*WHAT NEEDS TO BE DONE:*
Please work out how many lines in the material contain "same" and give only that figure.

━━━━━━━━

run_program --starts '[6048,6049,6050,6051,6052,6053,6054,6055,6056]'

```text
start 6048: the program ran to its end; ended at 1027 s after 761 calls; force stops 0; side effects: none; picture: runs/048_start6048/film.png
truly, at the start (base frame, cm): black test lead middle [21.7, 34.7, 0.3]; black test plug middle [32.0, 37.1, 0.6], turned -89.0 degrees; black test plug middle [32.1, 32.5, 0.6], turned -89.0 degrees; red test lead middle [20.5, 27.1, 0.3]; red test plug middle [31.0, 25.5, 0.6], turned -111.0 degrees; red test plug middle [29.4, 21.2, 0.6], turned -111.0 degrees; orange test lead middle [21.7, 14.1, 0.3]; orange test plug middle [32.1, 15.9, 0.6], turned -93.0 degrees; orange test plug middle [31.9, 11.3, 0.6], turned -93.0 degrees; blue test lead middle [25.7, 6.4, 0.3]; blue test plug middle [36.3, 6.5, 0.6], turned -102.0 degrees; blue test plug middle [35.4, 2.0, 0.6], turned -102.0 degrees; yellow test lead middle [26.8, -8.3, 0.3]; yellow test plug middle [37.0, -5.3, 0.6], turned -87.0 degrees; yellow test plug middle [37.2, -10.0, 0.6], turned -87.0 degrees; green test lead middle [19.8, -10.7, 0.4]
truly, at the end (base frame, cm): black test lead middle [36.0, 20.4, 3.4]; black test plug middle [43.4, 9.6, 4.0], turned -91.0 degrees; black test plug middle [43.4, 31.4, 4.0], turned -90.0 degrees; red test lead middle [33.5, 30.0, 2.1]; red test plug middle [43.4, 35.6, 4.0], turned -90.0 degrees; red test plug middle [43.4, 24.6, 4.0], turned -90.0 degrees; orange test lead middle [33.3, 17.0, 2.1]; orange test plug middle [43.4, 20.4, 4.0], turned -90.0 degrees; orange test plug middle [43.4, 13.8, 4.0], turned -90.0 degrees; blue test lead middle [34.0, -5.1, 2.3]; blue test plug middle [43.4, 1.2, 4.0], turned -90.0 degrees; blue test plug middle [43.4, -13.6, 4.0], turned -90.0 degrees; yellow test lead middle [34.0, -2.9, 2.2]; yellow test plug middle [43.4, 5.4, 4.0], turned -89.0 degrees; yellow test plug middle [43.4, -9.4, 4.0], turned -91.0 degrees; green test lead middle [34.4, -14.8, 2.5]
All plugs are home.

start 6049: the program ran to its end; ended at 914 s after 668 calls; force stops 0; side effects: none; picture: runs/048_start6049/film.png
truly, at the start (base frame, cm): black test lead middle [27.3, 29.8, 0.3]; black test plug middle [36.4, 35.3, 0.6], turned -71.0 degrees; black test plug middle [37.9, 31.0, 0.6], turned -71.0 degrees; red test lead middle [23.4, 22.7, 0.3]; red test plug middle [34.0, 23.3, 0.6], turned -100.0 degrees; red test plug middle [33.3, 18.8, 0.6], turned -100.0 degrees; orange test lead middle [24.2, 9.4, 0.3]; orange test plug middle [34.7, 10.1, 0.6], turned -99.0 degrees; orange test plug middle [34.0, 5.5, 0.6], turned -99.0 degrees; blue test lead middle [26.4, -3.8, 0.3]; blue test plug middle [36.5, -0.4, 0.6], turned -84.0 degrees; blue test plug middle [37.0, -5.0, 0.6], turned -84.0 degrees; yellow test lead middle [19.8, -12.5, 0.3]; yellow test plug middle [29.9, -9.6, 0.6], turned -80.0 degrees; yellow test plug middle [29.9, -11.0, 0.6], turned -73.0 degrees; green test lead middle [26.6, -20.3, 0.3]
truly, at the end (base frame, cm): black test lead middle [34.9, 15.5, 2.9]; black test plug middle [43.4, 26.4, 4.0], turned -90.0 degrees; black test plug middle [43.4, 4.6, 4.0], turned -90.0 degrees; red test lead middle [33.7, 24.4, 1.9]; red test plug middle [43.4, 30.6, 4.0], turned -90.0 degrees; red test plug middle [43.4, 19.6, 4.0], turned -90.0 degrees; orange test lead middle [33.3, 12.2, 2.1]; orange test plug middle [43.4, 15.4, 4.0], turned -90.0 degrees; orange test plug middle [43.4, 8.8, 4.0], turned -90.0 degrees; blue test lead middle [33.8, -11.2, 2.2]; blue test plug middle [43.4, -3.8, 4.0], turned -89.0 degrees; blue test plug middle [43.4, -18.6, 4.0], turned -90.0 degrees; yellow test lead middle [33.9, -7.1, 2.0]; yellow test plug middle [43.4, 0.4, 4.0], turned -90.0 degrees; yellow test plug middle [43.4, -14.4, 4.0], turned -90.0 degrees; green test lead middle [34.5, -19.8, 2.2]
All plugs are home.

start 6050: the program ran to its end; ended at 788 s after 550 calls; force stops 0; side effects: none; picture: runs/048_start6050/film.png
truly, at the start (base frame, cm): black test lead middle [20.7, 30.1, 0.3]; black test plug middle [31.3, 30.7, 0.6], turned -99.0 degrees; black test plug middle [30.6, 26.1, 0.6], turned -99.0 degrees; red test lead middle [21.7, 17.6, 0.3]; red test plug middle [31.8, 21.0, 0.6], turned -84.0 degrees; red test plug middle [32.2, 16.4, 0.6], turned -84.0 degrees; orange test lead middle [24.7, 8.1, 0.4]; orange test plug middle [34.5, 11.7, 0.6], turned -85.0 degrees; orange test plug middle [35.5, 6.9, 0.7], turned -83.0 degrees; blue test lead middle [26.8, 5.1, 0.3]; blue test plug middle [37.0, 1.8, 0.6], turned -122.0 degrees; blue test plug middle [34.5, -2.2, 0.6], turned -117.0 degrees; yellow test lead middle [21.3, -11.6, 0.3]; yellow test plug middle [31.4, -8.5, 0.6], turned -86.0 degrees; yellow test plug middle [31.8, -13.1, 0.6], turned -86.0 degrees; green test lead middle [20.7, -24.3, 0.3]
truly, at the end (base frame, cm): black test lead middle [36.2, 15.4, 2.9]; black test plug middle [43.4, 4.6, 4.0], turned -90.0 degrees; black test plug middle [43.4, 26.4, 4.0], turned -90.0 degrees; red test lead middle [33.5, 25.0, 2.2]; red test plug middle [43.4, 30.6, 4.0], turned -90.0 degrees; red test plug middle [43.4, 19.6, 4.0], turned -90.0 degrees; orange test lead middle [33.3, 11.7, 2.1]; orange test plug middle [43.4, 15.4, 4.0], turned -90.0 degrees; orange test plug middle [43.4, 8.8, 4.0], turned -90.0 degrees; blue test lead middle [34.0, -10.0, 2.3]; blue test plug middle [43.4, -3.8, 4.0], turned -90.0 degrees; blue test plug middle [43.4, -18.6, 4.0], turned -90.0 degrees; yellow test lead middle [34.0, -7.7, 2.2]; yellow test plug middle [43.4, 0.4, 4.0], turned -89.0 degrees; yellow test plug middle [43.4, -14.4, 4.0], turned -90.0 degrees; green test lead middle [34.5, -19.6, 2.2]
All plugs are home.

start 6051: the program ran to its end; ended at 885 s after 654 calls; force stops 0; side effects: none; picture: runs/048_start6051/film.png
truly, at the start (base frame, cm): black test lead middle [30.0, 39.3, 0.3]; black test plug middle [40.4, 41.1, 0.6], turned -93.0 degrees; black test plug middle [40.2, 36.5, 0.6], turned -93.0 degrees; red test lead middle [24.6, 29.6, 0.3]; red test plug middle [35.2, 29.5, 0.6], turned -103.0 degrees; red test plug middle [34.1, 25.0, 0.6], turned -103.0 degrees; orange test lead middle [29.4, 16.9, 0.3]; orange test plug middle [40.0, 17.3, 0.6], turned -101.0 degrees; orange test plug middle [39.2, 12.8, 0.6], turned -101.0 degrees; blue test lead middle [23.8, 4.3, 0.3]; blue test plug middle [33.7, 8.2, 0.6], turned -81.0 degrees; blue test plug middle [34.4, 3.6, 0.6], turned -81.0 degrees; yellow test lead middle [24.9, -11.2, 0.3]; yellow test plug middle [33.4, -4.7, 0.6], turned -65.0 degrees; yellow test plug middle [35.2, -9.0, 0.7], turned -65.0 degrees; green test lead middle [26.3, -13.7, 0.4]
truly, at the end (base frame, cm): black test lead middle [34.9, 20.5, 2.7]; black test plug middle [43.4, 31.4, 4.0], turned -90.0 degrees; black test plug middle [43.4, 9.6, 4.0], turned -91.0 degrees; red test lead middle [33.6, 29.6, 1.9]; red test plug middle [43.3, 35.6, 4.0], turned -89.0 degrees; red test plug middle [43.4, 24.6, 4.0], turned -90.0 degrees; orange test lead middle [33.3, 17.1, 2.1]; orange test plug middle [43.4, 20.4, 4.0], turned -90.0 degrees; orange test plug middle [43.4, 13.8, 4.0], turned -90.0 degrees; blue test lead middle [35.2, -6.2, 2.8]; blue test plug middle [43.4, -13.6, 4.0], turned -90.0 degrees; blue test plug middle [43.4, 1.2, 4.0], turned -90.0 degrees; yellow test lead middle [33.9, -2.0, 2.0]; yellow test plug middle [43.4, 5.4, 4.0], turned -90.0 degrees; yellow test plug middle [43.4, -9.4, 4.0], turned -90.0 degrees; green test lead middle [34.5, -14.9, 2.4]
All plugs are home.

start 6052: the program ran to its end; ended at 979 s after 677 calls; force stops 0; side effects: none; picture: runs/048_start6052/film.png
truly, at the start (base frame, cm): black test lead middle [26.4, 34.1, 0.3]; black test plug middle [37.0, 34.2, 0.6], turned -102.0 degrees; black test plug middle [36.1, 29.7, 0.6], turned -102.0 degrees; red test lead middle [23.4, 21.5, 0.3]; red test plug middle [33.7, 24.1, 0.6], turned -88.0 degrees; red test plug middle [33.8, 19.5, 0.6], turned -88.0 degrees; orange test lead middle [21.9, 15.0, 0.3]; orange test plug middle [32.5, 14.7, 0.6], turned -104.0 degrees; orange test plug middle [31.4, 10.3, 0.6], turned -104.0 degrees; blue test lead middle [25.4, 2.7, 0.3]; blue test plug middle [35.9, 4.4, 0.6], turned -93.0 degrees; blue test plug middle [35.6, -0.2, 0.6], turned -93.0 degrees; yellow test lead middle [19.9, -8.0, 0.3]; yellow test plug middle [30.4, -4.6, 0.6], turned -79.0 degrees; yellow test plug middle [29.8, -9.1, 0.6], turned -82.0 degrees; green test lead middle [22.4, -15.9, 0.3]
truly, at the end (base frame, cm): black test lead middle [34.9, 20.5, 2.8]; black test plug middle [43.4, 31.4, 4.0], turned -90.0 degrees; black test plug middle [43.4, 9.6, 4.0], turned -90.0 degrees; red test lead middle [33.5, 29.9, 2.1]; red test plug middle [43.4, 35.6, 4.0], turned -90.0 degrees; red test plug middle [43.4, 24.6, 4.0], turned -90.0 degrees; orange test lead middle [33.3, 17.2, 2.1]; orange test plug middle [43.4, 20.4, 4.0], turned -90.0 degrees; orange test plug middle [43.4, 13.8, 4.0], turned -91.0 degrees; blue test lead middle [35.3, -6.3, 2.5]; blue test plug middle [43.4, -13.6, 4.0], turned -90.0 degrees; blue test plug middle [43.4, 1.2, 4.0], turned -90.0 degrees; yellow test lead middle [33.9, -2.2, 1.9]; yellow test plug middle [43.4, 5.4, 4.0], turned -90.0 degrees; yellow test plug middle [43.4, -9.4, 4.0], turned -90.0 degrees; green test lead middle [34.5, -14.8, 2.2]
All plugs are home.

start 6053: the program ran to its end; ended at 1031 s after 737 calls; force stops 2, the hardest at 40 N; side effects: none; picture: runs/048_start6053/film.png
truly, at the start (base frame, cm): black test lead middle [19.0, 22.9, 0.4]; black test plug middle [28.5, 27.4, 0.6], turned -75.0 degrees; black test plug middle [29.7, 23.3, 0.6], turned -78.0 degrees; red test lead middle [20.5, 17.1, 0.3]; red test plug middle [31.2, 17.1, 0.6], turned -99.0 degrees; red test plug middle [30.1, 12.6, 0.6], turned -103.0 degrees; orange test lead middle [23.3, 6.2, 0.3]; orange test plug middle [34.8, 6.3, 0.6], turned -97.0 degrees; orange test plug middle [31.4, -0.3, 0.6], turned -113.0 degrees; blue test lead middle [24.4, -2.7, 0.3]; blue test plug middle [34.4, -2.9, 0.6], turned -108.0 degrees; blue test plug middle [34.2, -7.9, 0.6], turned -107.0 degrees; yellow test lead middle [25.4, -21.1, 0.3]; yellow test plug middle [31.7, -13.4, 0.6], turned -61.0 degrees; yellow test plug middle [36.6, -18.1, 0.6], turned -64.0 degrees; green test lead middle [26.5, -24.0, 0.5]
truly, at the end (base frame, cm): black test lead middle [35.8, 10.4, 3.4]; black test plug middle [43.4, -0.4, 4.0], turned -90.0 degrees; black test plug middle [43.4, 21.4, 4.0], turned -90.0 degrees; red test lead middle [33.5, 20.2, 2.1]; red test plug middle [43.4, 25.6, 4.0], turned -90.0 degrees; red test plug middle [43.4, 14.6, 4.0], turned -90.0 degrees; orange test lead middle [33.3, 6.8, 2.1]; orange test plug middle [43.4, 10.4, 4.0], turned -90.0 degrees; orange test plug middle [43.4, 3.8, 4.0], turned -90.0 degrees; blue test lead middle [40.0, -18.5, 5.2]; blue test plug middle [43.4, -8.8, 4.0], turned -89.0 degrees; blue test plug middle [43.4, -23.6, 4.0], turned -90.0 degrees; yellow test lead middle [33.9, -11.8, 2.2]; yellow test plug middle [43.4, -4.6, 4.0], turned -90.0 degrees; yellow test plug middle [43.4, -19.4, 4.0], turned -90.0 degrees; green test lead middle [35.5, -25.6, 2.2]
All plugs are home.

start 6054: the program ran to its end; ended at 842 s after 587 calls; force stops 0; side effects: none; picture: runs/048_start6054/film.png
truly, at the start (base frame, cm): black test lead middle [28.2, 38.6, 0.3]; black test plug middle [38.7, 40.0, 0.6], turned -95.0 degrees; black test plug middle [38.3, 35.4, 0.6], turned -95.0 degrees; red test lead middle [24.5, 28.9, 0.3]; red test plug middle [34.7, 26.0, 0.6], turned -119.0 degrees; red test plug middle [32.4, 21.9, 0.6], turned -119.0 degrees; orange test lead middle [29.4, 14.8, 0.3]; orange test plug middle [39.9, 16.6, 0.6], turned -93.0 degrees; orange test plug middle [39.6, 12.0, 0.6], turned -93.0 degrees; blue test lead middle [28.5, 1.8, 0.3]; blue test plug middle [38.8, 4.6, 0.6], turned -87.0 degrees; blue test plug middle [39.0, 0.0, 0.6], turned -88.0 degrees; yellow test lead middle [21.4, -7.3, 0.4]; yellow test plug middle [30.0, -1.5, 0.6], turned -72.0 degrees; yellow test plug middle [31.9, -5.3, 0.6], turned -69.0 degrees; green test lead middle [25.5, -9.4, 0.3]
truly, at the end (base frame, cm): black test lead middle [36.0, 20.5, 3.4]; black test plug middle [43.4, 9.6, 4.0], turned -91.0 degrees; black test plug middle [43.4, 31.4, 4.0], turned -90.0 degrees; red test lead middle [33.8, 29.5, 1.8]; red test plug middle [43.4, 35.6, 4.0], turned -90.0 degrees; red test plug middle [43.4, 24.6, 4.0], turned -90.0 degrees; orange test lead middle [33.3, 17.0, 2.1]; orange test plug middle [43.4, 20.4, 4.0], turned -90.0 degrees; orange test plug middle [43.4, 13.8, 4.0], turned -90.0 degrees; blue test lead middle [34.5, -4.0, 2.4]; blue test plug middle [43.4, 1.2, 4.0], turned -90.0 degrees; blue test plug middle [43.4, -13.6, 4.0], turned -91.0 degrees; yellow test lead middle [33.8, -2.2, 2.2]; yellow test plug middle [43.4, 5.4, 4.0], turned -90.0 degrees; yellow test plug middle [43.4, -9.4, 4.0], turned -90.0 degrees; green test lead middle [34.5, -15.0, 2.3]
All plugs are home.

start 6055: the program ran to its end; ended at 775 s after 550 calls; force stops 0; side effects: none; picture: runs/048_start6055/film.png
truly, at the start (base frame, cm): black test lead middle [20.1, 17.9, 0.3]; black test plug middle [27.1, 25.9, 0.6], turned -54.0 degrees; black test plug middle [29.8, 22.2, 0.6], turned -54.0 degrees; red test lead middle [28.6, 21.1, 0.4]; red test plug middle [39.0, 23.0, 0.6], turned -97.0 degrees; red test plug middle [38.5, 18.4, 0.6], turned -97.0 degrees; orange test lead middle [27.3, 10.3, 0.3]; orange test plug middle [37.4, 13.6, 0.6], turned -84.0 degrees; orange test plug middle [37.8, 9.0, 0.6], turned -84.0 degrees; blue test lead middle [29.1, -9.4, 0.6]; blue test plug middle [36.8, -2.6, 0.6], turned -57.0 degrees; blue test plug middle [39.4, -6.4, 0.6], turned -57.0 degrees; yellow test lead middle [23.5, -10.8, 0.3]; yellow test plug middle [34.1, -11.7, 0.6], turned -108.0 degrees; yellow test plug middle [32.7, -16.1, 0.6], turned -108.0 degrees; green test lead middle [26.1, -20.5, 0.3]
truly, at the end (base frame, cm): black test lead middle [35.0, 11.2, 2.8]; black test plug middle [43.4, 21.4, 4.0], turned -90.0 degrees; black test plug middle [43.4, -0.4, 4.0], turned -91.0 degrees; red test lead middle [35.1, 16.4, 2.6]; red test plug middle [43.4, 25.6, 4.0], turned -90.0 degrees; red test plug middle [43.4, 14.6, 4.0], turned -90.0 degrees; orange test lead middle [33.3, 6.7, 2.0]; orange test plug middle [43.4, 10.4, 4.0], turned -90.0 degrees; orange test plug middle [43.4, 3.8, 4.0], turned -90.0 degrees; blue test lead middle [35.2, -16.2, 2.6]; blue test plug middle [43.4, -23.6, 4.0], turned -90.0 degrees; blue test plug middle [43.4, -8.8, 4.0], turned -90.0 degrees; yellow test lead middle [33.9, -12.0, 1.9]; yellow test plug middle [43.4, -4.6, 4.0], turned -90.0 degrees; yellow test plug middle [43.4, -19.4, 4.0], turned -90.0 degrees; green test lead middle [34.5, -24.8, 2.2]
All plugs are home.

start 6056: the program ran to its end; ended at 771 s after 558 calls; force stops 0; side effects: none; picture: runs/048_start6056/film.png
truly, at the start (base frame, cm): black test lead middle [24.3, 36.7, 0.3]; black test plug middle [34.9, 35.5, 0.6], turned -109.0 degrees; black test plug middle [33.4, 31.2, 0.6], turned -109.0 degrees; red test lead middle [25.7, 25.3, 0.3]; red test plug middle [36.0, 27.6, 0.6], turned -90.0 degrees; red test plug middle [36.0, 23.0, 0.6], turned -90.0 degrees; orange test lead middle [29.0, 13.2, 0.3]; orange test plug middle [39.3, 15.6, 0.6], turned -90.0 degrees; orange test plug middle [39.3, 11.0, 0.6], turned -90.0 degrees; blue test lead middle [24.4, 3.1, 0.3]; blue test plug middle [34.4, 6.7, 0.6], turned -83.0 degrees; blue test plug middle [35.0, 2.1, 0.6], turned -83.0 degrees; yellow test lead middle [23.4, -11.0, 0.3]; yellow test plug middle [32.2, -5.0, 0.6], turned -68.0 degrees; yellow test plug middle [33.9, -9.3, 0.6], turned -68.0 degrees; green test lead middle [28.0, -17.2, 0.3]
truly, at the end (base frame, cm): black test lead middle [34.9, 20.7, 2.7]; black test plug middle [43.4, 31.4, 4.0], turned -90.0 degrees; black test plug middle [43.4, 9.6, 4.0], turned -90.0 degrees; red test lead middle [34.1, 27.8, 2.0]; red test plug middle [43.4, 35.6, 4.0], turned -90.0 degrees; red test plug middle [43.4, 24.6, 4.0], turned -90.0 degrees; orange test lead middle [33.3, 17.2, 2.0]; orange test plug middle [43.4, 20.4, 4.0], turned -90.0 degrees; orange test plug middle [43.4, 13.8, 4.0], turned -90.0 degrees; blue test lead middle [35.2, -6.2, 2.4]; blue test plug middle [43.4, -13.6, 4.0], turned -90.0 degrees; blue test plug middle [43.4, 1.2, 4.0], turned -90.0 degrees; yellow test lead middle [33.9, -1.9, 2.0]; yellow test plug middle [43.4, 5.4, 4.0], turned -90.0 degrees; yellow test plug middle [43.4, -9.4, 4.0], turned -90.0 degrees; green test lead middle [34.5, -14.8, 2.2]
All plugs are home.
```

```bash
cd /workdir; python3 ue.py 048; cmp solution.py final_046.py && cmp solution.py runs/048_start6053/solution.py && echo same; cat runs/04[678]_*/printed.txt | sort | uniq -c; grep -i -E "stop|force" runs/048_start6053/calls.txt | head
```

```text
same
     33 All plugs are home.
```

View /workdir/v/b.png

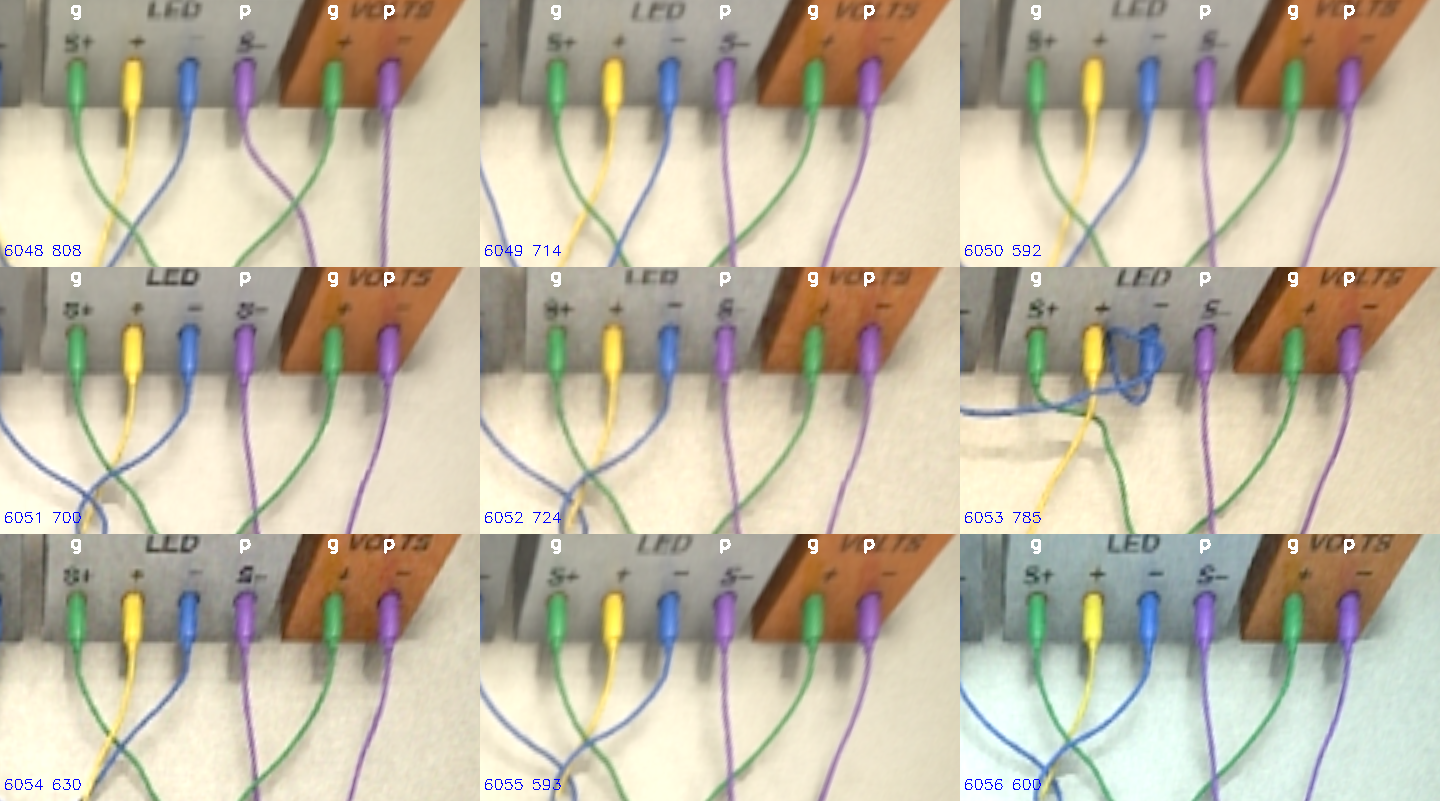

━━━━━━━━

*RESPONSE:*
2